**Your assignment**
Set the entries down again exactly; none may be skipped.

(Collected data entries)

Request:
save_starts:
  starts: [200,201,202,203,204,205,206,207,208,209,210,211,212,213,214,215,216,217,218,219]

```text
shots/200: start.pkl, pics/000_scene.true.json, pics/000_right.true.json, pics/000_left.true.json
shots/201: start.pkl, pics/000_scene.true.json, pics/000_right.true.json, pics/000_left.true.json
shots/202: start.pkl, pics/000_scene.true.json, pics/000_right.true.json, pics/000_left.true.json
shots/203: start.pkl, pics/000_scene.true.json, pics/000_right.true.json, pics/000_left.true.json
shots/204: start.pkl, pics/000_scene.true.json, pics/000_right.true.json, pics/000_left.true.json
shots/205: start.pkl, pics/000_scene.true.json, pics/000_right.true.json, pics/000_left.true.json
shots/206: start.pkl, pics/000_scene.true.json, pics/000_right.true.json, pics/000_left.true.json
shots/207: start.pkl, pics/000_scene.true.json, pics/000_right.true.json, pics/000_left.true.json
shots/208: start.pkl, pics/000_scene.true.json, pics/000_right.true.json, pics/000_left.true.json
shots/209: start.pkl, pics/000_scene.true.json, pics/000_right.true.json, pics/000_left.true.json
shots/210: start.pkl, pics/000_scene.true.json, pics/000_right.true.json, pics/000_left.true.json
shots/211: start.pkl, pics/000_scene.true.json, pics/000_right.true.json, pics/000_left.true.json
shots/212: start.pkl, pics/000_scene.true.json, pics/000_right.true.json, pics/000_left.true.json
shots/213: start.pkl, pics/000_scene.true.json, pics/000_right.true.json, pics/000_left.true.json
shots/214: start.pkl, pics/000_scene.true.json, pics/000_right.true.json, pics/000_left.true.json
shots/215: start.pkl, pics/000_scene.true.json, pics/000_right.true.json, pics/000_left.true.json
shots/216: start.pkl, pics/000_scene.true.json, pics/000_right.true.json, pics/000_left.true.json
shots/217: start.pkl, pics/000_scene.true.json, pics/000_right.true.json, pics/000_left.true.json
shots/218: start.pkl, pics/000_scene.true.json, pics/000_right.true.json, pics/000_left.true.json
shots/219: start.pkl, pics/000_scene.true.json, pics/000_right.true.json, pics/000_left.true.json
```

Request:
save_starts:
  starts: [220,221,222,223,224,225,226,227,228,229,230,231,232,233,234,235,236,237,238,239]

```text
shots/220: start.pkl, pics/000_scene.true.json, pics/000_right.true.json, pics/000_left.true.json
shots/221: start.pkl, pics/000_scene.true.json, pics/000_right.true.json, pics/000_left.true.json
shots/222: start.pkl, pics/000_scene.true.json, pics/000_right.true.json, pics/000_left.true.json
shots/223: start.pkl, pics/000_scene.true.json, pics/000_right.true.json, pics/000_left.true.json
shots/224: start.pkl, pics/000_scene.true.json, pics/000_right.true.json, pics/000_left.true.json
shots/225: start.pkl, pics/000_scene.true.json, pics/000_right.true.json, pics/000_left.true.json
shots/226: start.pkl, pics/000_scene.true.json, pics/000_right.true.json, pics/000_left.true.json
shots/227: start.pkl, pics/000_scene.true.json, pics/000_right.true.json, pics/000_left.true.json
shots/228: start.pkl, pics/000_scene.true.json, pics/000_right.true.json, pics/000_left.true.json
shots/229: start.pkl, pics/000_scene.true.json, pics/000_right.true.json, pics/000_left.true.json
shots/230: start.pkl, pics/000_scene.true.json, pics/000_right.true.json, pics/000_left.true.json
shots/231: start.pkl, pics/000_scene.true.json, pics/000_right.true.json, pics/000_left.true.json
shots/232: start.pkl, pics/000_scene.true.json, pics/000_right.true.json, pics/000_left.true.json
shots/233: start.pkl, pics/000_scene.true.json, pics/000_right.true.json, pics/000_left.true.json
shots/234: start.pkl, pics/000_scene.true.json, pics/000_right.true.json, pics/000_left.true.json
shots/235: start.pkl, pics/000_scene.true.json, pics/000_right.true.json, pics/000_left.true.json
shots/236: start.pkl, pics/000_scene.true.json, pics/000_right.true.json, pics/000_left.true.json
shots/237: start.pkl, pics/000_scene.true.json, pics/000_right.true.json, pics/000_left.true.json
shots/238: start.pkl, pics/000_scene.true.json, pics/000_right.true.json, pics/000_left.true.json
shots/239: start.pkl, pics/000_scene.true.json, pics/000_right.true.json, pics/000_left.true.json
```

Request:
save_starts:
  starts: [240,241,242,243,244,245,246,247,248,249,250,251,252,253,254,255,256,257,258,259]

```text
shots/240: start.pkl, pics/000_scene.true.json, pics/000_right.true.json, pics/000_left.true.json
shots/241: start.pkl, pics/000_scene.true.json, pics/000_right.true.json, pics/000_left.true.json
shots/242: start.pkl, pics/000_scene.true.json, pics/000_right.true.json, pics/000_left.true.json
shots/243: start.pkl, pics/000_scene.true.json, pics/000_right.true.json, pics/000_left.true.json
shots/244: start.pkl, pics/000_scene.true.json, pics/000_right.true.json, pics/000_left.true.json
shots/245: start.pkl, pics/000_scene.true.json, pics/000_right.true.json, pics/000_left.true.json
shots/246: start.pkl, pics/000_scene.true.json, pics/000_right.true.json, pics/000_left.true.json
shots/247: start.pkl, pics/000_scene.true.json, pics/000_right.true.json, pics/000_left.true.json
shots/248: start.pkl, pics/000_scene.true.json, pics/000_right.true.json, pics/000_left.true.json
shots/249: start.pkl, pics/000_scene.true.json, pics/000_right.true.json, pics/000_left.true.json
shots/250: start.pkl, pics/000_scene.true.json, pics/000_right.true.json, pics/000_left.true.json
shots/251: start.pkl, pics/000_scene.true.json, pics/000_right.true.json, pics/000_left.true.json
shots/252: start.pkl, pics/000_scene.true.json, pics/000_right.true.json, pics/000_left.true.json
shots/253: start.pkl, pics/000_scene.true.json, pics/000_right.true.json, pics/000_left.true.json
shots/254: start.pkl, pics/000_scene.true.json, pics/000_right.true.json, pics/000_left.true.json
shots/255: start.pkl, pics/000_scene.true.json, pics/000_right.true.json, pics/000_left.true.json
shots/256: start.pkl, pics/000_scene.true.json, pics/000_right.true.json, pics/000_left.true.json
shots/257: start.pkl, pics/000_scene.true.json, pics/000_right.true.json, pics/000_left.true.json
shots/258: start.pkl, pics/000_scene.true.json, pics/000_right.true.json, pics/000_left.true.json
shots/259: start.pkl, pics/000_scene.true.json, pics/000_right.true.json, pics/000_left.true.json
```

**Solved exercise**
Request:
save_starts:
  starts: [200,201,202,203,204,205,206,207,208,209,210,211,212,213,214,215,216,217,218,219]

```text
shots/200: start.pkl, pics/000_scene.true.json, pics/000_right.true.json, pics/000_left.true.json
shots/201: start.pkl, pics/000_scene.true.json, pics/000_right.true.json, pics/000_left.true.json
shots/202: start.pkl, pics/000_scene.true.json, pics/000_right.true.json, pics/000_left.true.json
shots/203: start.pkl, pics/000_scene.true.json, pics/000_right.true.json, pics/000_left.true.json
shots/204: start.pkl, pics/000_scene.true.json, pics/000_right.true.json, pics/000_left.true.json
shots/205: start.pkl, pics/000_scene.true.json, pics/000_right.true.json, pics/000_left.true.json
shots/206: start.pkl, pics/000_scene.true.json, pics/000_right.true.json, pics/000_left.true.json
shots/207: start.pkl, pics/000_scene.true.json, pics/000_right.true.json, pics/000_left.true.json
shots/208: start.pkl, pics/000_scene.true.json, pics/000_right.true.json, pics/000_left.true.json
shots/209: start.pkl, pics/000_scene.true.json, pics/000_right.true.json, pics/000_left.true.json
shots/210: start.pkl, pics/000_scene.true.json, pics/000_right.true.json, pics/000_left.true.json
shots/211: start.pkl, pics/000_scene.true.json, pics/000_right.true.json, pics/000_left.true.json
shots/212: start.pkl, pics/000_scene.true.json, pics/000_right.true.json, pics/000_left.true.json
shots/213: start.pkl, pics/000_scene.true.json, pics/000_right.true.json, pics/000_left.true.json
shots/214: start.pkl, pics/000_scene.true.json, pics/000_right.true.json, pics/000_left.true.json
shots/215: start.pkl, pics/000_scene.true.json, pics/000_right.true.json, pics/000_left.true.json
shots/216: start.pkl, pics/000_scene.true.json, pics/000_right.true.json, pics/000_left.true.json
shots/217: start.pkl, pics/000_scene.true.json, pics/000_right.true.json, pics/000_left.true.json
shots/218: start.pkl, pics/000_scene.true.json, pics/000_right.true.json, pics/000_left.true.json
shots/219: start.pkl, pics/000_scene.true.json, pics/000_right.true.json, pics/000_left.true.json
```

Request:
save_starts:
  starts: [220,221,222,223,224,225,226,227,228,229,230,231,232,233,234,235,236,237,238,239]

```text
shots/220: start.pkl, pics/000_scene.true.json, pics/000_right.true.json, pics/000_left.true.json
shots/221: start.pkl, pics/000_scene.true.json, pics/000_right.true.json, pics/000_left.true.json
shots/222: start.pkl, pics/000_scene.true.json, pics/000_right.true.json, pics/000_left.true.json
shots/223: start.pkl, pics/000_scene.true.json, pics/000_right.true.json, pics/000_left.true.json
shots/224: start.pkl, pics/000_scene.true.json, pics/000_right.true.json, pics/000_left.true.json
shots/225: start.pkl, pics/000_scene.true.json, pics/000_right.true.json, pics/000_left.true.json
shots/226: start.pkl, pics/000_scene.true.json, pics/000_right.true.json, pics/000_left.true.json
shots/227: start.pkl, pics/000_scene.true.json, pics/000_right.true.json, pics/000_left.true.json
shots/228: start.pkl, pics/000_scene.true.json, pics/000_right.true.json, pics/000_left.true.json
shots/229: start.pkl, pics/000_scene.true.json, pics/000_right.true.json, pics/000_left.true.json
shots/230: start.pkl, pics/000_scene.true.json, pics/000_right.true.json, pics/000_left.true.json
shots/231: start.pkl, pics/000_scene.true.json, pics/000_right.true.json, pics/000_left.true.json
shots/232: start.pkl, pics/000_scene.true.json, pics/000_right.true.json, pics/000_left.true.json
shots/233: start.pkl, pics/000_scene.true.json, pics/000_right.true.json, pics/000_left.true.json
shots/234: start.pkl, pics/000_scene.true.json, pics/000_right.true.json, pics/000_left.true.json
shots/235: start.pkl, pics/000_scene.true.json, pics/000_right.true.json, pics/000_left.true.json
shots/236: start.pkl, pics/000_scene.true.json, pics/000_right.true.json, pics/000_left.true.json
shots/237: start.pkl, pics/000_scene.true.json, pics/000_right.true.json, pics/000_left.true.json
shots/238: start.pkl, pics/000_scene.true.json, pics/000_right.true.json, pics/000_left.true.json
shots/239: start.pkl, pics/000_scene.true.json, pics/000_right.true.json, pics/000_left.true.json
```

Request:
save_starts:
  starts: [240,241,242,243,244,245,246,247,248,249,250,251,252,253,254,255,256,257,258,259]

```text
shots/240: start.pkl, pics/000_scene.true.json, pics/000_right.true.json, pics/000_left.true.json
shots/241: start.pkl, pics/000_scene.true.json, pics/000_right.true.json, pics/000_left.true.json
shots/242: start.pkl, pics/000_scene.true.json, pics/000_right.true.json, pics/000_left.true.json
shots/243: start.pkl, pics/000_scene.true.json, pics/000_right.true.json, pics/000_left.true.json
shots/244: start.pkl, pics/000_scene.true.json, pics/000_right.true.json, pics/000_left.true.json
shots/245: start.pkl, pics/000_scene.true.json, pics/000_right.true.json, pics/000_left.true.json
shots/246: start.pkl, pics/000_scene.true.json, pics/000_right.true.json, pics/000_left.true.json
shots/247: start.pkl, pics/000_scene.true.json, pics/000_right.true.json, pics/000_left.true.json
shots/248: start.pkl, pics/000_scene.true.json, pics/000_right.true.json, pics/000_left.true.json
shots/249: start.pkl, pics/000_scene.true.json, pics/000_right.true.json, pics/000_left.true.json
shots/250: start.pkl, pics/000_scene.true.json, pics/000_right.true.json, pics/000_left.true.json
shots/251: start.pkl, pics/000_scene.true.json, pics/000_right.true.json, pics/000_left.true.json
shots/252: start.pkl, pics/000_scene.true.json, pics/000_right.true.json, pics/000_left.true.json
shots/253: start.pkl, pics/000_scene.true.json, pics/000_right.true.json, pics/000_left.true.json
shots/254: start.pkl, pics/000_scene.true.json, pics/000_right.true.json, pics/000_left.true.json
shots/255: start.pkl, pics/000_scene.true.json, pics/000_right.true.json, pics/000_left.true.json
shots/256: start.pkl, pics/000_scene.true.json, pics/000_right.true.json, pics/000_left.true.json
shots/257: start.pkl, pics/000_scene.true.json, pics/000_right.true.json, pics/000_left.true.json
shots/258: start.pkl, pics/000_scene.true.json, pics/000_right.true.json, pics/000_left.true.json
shots/259: start.pkl, pics/000_scene.true.json, pics/000_right.true.json, pics/000_left.true.json
```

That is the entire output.